201306635/1/A1 en 201306635/2/A1.
Datum uitspraak: 21 augustus 2013
AFDELING
BESTUURSRECHTSPRAAK
Uitspraak van de voorzitter van de Afdeling bestuursrechtspraak van de Raad van State op een verzoek om het treffen van een voorlopige voorziening (artikel 8:81 van de Algemene wet bestuursrecht (hierna: de Awb)) en, met toepassing van artikel 8:86 van de Awb, op het hoger beroep van:
[appellant], wonend te [woonplaats],
tegen de uitspraak van de rechtbank Breda van 10 juni 2013 in zaak nr. 13/1164 in het geding tussen:
[appellant]
en
de stichting Stichting Centraal Bureau Rijvaardigheidsbewijzen (thans: de directie van het Centraal Bureau Rijvaardigheidsbewijzen; hierna: het CBR).
Procesverloop
Bij besluit van 29 augustus 2012 heeft het CBR het aan [appellant] afgegeven rijbewijs ongeldig verklaard.
Bij besluit van 2 januari 2013 heeft het CBR het door [appellant] daartegen gemaakte bezwaar ongegrond verklaard.
Bij uitspraak van 10 juni 2013 heeft de rechtbank het door [appellant] daartegen ingestelde beroep ongegrond verklaard. Deze uitspraak is aangehecht.
Tegen deze uitspraak heeft [appellant] hoger beroep ingesteld.
[appellant] heeft de voorzitter verzocht een voorlopige voorziening te treffen.
De voorzitter heeft het verzoek ter zitting behandeld op 1 augustus 2013, waar [appellant], vertegenwoordigd door mr. A.B.M. Pessers, advocaat te Tilburg, is verschenen.
Overwegingen
1. In dit geval kan nader onderzoek redelijkerwijs niet bijdragen aan de beoordeling van de zaak en bestaat ook overigens geen beletsel om met toepassing van artikel 8:86, eerste lid, van de Awb onmiddellijk uitspraak te doen in de hoofdzaak.
2. Het CBR heeft bij besluit van 26 juli 2013, onder verwijzing naar de uitspraak van de Afdeling van 17 juli 2013, in zaak nr. 201300981/1/A3 het besluit van 29 augustus 2012 zomede het besluit op bezwaar van 2 januari 2013 ingetrokken. De Afdeling verstaat daaronder dat het CBR deze besluiten heeft herroepen. De ongeldigverklaring van het rijbewijs van [appellant] is daarmee door het CBR opgeheven. Ter zitting heeft [appellant] verklaard weer in het bezit te zijn van een geldig rijbewijs.
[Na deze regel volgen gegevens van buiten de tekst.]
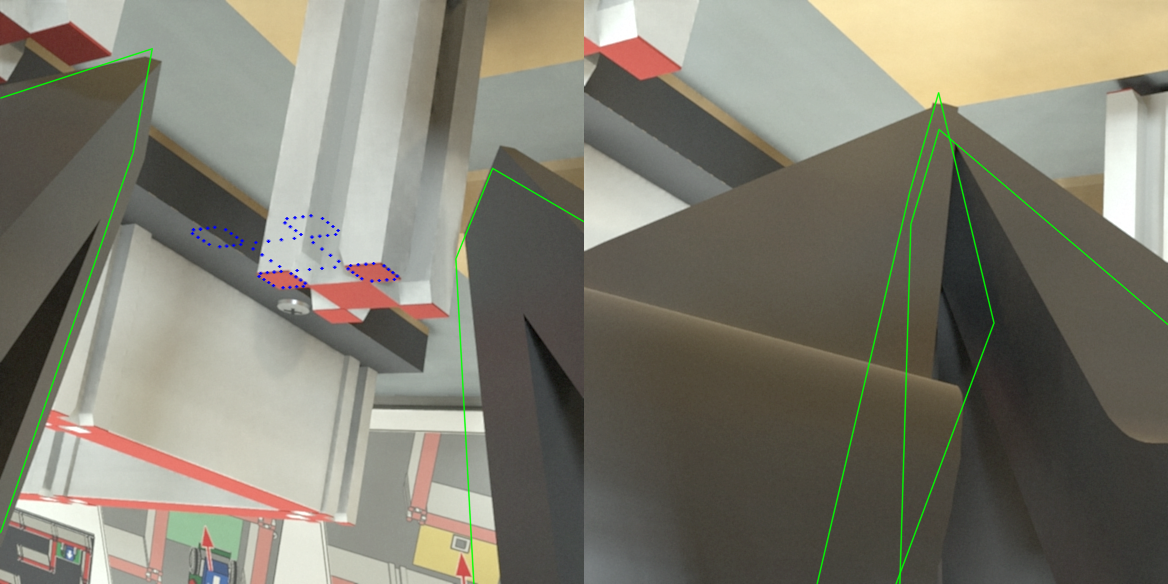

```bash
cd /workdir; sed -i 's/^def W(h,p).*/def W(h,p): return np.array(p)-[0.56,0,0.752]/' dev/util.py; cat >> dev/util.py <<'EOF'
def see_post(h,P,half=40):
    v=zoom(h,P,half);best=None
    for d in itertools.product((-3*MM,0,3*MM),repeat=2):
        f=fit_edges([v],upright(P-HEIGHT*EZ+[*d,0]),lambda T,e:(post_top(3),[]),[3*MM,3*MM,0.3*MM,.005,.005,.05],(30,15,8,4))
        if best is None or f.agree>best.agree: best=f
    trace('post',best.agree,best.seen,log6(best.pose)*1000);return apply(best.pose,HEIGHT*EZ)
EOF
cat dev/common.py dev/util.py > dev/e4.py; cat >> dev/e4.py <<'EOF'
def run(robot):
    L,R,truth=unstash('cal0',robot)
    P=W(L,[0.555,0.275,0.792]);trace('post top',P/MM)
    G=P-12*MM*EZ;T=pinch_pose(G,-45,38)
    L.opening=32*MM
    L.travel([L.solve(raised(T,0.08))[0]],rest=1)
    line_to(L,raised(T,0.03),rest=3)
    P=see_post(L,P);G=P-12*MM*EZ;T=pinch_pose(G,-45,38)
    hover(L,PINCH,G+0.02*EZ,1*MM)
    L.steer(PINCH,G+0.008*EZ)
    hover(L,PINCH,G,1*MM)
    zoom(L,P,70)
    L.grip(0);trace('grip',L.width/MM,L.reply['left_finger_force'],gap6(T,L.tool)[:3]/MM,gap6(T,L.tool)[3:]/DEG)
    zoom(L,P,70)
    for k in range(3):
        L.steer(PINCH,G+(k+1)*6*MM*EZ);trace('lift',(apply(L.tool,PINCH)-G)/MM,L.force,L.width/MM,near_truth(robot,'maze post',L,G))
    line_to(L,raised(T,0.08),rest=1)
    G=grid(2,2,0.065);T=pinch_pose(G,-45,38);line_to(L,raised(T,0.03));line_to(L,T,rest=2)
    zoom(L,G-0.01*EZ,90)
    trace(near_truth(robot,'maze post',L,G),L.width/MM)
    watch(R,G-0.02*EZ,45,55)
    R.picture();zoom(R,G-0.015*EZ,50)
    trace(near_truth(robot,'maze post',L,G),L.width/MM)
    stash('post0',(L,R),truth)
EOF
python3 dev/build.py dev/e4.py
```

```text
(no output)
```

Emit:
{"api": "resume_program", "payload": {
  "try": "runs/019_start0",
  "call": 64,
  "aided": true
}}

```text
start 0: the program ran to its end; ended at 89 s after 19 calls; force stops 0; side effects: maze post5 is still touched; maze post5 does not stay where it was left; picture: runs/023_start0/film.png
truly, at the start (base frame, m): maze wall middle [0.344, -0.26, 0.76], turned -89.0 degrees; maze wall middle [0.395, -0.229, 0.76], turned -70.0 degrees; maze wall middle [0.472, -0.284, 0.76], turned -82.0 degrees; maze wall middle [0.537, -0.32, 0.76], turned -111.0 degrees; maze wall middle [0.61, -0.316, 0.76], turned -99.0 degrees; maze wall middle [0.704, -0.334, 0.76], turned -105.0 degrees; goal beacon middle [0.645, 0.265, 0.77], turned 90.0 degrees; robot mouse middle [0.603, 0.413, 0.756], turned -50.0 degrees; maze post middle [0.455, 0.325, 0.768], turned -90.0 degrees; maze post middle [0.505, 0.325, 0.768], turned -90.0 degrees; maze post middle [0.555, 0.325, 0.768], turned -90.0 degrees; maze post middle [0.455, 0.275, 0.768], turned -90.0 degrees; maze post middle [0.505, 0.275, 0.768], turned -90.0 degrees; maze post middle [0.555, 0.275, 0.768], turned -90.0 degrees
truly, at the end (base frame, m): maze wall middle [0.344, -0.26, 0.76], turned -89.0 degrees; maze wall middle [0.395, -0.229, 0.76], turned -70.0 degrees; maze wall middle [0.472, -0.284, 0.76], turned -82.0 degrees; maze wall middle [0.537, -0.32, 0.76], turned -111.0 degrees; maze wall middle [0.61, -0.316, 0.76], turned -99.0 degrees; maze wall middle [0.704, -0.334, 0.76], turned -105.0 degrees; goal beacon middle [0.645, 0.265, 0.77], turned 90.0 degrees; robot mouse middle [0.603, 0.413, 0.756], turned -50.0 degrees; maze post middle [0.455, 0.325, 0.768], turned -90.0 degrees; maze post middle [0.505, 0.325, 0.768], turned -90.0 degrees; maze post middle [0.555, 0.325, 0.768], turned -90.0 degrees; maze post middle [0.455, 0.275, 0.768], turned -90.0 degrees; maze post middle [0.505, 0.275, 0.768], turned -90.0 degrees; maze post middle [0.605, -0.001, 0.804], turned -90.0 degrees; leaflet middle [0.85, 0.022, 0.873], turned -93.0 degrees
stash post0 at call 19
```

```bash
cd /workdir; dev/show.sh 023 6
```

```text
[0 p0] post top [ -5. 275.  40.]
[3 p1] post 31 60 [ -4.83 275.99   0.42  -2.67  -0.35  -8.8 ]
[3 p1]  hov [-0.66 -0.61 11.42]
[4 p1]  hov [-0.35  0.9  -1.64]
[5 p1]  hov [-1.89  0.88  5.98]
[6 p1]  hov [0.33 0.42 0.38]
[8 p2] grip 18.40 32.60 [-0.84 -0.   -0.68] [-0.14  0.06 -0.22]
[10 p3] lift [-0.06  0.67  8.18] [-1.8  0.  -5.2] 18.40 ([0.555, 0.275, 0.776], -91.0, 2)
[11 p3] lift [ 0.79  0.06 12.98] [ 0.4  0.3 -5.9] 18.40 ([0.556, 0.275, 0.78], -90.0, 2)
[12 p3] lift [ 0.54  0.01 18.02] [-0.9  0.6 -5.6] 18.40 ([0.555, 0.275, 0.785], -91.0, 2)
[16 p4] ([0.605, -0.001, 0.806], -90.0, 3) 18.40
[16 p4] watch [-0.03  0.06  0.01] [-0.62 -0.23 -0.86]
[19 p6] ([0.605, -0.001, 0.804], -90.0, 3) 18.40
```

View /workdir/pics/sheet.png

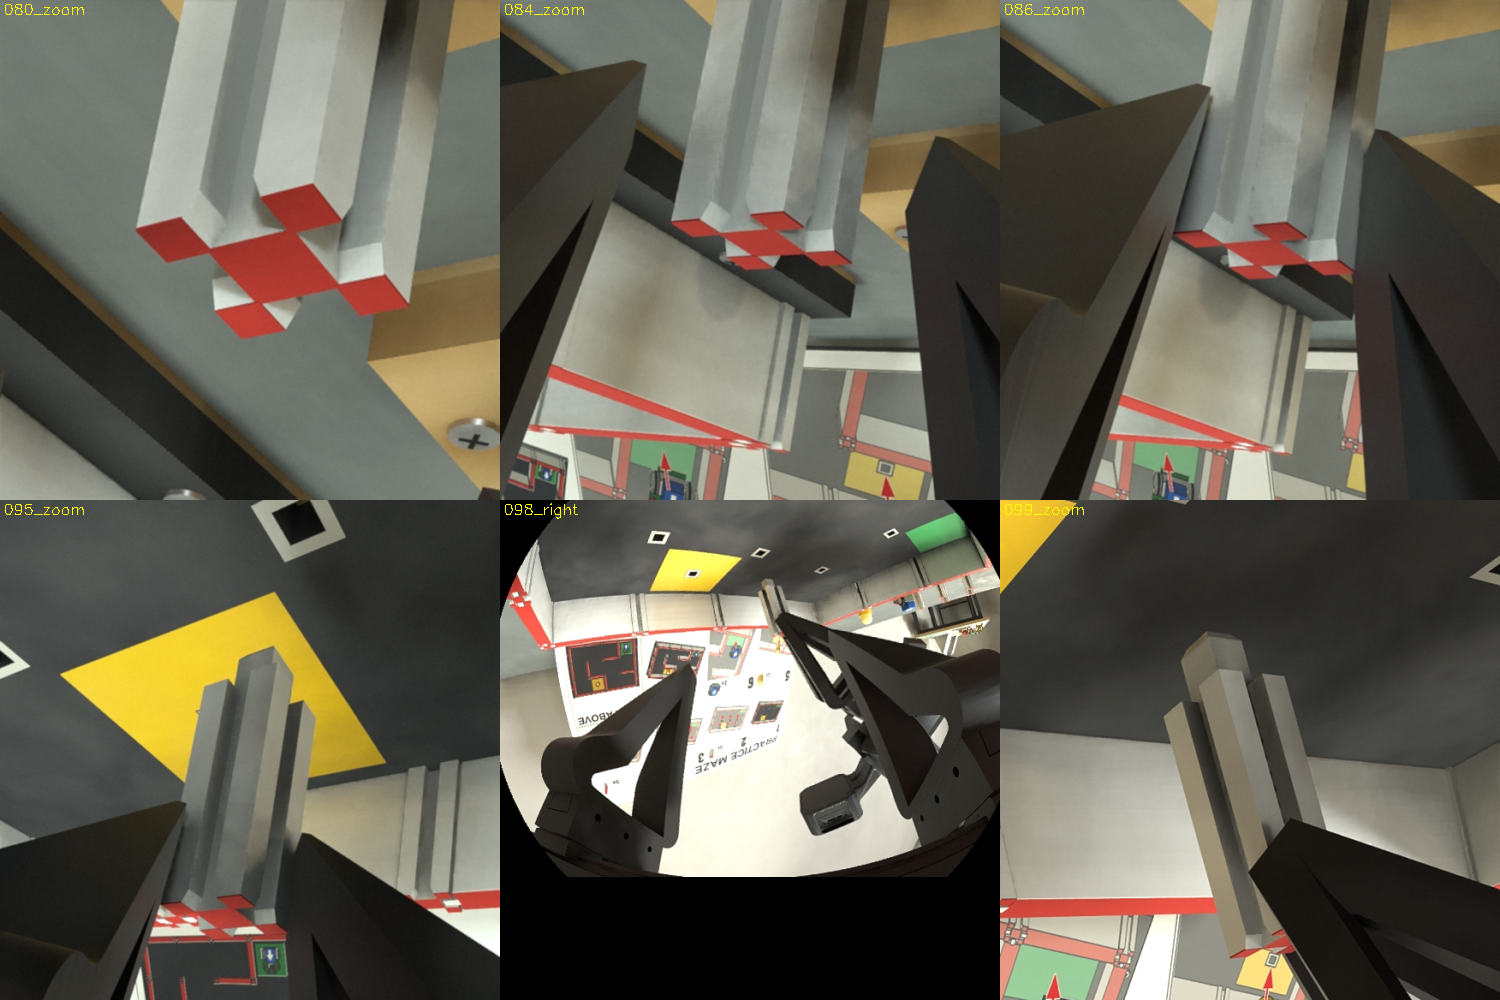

3. Zoals de Afdeling eerder heeft overwogen (uitspraak van 7 oktober 2009 in zaak nr. 200902638/1), kan belang bij een inhoudelijke beoordeling van het beroep onder meer bestaan indien wordt gesteld dat schade is geleden ten gevolge van bestuurlijke besluitvorming. Daartoe is vereist dat tot op zekere hoogte aannemelijk wordt gemaakt dat dergelijke schade is geleden als gevolg van dat besluit.
De Afdeling is van oordeel dat [appellant] de door hem gestelde schade, die het gevolg is van de ongeldigverklaring van zijn rijbewijs, tot op zekere hoogte aannemelijk heeft gemaakt. [appellant] heeft reeds hierom een belang bij een inhoudelijke beoordeling van de aangevallen uitspraak.
4. Ingevolge artikel 130, eerste lid, eerste volzin, van de Wegenverkeerswet 1994 (hierna: Wvw 1994), doen, indien bij de bij algemene maatregel van bestuur aangewezen personen een vermoeden bestaat dat de houder van een rijbewijs niet langer over de rijvaardigheid, dan wel de lichamelijke of geestelijke geschiktheid, vereist voor het besturen van een of meer categorieën van motorrijtuigen waarvoor dat rijbewijs is afgegeven, beschikt, zij daarvan zo spoedig mogelijk schriftelijk aan het CBR mededeling onder vermelding van de feiten en omstandigheden die aan het vermoeden ten grondslag liggen.
Ingevolge artikel 131, eerste lid, aanhef en onder c, besluit het CBR, indien een schriftelijke mededeling, als bedoeld in artikel 130, eerste lid, is gedaan, in de bij ministeriële regeling aangewezen gevallen tot een onderzoek naar de rijvaardigheid of de geschiktheid.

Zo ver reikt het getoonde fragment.